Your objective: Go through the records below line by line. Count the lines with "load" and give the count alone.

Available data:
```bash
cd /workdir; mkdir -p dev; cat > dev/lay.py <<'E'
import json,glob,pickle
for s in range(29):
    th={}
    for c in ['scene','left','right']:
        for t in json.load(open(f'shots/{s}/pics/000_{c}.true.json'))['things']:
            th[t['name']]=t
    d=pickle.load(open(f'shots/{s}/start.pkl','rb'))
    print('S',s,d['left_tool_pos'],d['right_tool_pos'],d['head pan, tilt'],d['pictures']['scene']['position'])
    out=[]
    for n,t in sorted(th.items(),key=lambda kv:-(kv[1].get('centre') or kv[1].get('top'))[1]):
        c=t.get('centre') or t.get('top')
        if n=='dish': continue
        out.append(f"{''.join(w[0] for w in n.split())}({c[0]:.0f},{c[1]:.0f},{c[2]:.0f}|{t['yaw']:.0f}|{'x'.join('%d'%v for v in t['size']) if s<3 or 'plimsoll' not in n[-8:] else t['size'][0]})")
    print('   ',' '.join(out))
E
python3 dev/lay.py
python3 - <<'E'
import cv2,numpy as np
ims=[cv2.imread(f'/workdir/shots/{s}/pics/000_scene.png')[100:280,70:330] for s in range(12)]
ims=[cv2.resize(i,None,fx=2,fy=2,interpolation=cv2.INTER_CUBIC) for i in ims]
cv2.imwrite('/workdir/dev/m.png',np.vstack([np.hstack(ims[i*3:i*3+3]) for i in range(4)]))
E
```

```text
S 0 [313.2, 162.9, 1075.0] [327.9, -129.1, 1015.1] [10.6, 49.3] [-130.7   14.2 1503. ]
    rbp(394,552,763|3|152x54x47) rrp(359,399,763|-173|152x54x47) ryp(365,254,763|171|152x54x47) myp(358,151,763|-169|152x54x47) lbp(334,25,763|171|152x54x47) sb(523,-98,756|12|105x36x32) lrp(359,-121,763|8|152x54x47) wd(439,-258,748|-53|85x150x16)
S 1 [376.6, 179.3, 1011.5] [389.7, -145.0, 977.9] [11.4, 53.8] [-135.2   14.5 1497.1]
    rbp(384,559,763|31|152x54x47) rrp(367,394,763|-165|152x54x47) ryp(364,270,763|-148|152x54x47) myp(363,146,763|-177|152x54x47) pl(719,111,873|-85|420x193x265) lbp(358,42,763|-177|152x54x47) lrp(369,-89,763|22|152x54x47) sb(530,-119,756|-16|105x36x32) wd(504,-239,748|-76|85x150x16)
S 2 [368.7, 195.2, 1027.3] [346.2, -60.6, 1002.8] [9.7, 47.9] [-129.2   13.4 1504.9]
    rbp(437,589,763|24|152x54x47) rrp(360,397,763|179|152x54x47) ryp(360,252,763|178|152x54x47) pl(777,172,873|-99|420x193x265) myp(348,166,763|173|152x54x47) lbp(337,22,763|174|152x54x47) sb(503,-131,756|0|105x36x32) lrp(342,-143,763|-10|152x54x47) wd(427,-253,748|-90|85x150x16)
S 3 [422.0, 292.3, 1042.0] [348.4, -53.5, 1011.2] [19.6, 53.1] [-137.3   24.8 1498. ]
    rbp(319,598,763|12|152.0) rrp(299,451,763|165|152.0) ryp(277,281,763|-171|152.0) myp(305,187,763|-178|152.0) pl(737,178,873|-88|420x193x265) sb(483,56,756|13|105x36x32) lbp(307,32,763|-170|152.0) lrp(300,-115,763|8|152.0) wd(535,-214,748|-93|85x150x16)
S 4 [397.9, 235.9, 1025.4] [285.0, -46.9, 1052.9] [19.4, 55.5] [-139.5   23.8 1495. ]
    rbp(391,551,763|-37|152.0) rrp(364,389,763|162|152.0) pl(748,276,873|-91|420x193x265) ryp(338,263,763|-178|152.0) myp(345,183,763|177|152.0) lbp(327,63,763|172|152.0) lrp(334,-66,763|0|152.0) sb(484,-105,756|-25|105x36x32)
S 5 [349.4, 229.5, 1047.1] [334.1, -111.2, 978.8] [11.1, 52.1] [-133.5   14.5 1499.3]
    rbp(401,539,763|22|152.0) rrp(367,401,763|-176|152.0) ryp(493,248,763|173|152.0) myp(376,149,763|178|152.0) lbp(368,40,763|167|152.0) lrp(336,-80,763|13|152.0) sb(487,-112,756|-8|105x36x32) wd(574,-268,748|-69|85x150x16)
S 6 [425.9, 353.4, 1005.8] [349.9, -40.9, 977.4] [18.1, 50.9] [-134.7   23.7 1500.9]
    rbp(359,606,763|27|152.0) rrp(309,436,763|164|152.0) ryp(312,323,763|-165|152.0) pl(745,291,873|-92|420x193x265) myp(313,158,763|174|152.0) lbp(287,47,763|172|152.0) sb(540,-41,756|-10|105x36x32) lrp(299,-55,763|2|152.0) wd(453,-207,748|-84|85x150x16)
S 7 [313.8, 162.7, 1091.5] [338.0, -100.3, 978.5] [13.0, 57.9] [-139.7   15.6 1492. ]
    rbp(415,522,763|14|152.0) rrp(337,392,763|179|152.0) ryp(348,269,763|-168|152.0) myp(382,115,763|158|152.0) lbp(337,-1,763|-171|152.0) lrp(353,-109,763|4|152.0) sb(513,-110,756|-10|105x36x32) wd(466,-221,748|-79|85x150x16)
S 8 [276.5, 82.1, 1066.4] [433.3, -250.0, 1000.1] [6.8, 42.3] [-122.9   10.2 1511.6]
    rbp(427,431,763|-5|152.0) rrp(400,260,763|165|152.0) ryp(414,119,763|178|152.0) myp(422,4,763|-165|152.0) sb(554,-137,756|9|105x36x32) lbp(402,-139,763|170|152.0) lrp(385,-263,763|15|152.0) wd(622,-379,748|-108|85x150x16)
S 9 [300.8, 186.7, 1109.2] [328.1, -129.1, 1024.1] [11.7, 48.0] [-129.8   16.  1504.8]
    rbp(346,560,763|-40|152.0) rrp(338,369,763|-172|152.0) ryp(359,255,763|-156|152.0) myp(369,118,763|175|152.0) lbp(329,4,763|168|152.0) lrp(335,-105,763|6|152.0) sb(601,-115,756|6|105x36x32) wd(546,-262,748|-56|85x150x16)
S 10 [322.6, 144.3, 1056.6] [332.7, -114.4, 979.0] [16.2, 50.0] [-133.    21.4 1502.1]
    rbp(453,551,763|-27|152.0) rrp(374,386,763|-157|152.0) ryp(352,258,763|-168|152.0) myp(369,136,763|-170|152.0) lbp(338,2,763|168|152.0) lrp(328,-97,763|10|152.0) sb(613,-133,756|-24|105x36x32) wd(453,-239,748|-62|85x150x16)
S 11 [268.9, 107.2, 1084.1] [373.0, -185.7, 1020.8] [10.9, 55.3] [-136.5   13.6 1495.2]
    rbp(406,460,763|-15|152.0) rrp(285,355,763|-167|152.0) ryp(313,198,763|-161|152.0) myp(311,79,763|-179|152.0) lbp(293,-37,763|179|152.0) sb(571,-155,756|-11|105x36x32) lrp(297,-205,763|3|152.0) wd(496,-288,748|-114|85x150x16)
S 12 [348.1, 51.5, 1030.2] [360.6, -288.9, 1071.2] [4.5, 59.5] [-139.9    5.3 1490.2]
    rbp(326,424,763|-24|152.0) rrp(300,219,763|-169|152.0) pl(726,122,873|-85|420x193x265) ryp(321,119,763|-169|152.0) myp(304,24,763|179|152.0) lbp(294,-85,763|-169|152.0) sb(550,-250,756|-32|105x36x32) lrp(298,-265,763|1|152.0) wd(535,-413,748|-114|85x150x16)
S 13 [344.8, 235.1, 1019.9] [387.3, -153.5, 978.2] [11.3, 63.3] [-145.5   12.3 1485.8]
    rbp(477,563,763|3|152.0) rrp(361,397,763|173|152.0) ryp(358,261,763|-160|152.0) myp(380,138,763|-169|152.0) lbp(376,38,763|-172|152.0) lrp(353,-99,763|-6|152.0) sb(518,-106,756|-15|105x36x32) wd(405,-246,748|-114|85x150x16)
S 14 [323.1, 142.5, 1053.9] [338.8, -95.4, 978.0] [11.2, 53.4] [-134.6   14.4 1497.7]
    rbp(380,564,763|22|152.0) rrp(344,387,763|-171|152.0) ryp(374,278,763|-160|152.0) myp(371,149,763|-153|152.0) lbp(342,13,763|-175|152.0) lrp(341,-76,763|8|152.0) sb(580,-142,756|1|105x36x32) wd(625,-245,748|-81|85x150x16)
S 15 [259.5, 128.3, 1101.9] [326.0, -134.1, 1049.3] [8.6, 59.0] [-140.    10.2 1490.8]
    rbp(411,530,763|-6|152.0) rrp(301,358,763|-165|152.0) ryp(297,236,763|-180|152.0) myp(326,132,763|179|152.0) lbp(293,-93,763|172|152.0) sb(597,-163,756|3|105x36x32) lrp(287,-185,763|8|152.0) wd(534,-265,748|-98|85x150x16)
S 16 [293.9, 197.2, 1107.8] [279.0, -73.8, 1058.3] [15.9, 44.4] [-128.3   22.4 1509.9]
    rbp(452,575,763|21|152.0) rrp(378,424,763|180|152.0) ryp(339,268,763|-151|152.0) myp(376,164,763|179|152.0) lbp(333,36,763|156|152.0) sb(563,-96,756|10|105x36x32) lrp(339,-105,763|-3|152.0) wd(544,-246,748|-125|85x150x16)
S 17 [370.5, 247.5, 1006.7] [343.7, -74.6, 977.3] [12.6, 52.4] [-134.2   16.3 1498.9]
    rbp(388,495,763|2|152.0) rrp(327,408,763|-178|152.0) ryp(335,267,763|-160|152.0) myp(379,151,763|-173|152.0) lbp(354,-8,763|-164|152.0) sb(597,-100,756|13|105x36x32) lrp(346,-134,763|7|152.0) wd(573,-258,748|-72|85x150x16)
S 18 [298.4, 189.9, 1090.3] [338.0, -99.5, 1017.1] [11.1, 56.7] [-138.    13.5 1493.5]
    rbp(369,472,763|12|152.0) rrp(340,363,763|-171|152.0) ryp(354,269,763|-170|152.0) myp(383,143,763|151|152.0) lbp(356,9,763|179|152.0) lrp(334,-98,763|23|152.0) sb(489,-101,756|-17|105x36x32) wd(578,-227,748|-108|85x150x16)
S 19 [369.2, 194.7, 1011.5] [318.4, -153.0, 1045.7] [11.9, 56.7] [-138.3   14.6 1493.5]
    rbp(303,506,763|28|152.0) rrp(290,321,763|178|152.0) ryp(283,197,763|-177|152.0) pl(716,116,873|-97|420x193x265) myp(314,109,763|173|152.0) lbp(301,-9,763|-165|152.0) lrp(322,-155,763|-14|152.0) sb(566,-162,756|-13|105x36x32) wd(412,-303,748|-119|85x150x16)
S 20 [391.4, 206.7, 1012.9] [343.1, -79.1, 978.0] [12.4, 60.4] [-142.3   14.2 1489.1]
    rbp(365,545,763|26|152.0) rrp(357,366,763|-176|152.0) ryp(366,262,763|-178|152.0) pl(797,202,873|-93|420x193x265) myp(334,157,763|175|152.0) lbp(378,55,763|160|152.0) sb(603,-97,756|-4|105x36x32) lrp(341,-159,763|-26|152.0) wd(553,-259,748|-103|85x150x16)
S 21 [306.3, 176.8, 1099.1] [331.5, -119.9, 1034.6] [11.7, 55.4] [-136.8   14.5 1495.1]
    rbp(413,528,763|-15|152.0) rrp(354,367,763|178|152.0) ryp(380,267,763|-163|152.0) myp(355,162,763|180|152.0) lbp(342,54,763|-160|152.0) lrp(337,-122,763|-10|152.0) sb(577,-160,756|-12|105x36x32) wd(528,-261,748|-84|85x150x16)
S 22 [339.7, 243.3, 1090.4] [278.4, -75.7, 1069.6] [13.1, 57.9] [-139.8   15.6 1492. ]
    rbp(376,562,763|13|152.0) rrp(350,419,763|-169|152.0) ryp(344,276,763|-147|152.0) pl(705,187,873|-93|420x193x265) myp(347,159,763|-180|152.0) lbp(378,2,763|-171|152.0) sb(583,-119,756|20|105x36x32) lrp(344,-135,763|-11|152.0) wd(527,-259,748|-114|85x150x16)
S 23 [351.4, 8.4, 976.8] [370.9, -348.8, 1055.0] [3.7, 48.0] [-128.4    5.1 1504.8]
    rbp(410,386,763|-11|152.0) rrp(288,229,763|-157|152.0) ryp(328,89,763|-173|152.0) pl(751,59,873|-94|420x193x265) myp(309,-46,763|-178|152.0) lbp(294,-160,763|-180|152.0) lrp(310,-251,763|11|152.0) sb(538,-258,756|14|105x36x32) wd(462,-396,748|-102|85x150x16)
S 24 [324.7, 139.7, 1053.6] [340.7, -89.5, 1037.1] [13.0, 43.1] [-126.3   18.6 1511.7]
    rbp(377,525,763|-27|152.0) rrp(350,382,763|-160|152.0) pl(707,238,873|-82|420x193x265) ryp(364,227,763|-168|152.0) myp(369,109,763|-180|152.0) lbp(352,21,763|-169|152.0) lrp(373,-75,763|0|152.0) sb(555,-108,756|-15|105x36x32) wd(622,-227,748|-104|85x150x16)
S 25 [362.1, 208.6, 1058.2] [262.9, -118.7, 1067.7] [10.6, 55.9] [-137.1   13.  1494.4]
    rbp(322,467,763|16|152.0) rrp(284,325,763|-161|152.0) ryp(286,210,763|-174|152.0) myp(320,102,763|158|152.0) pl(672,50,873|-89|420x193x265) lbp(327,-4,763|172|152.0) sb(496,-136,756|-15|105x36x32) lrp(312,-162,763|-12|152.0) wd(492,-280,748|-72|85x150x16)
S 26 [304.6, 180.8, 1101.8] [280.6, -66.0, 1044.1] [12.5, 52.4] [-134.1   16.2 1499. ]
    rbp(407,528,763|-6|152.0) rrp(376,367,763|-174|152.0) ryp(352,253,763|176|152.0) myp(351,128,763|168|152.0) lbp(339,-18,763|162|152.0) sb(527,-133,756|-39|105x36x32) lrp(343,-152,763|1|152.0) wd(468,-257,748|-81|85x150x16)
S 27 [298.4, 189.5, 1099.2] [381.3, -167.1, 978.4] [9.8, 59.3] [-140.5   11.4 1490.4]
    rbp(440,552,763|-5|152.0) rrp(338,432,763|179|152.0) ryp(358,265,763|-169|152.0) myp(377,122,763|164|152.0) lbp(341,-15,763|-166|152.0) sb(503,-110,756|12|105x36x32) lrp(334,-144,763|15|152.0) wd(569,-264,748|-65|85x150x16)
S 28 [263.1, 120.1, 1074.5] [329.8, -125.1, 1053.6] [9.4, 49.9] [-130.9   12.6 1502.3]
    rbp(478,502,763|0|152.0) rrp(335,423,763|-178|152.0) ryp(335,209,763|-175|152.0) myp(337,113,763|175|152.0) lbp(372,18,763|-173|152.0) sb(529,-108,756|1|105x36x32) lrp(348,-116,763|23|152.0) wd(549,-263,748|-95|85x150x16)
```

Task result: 2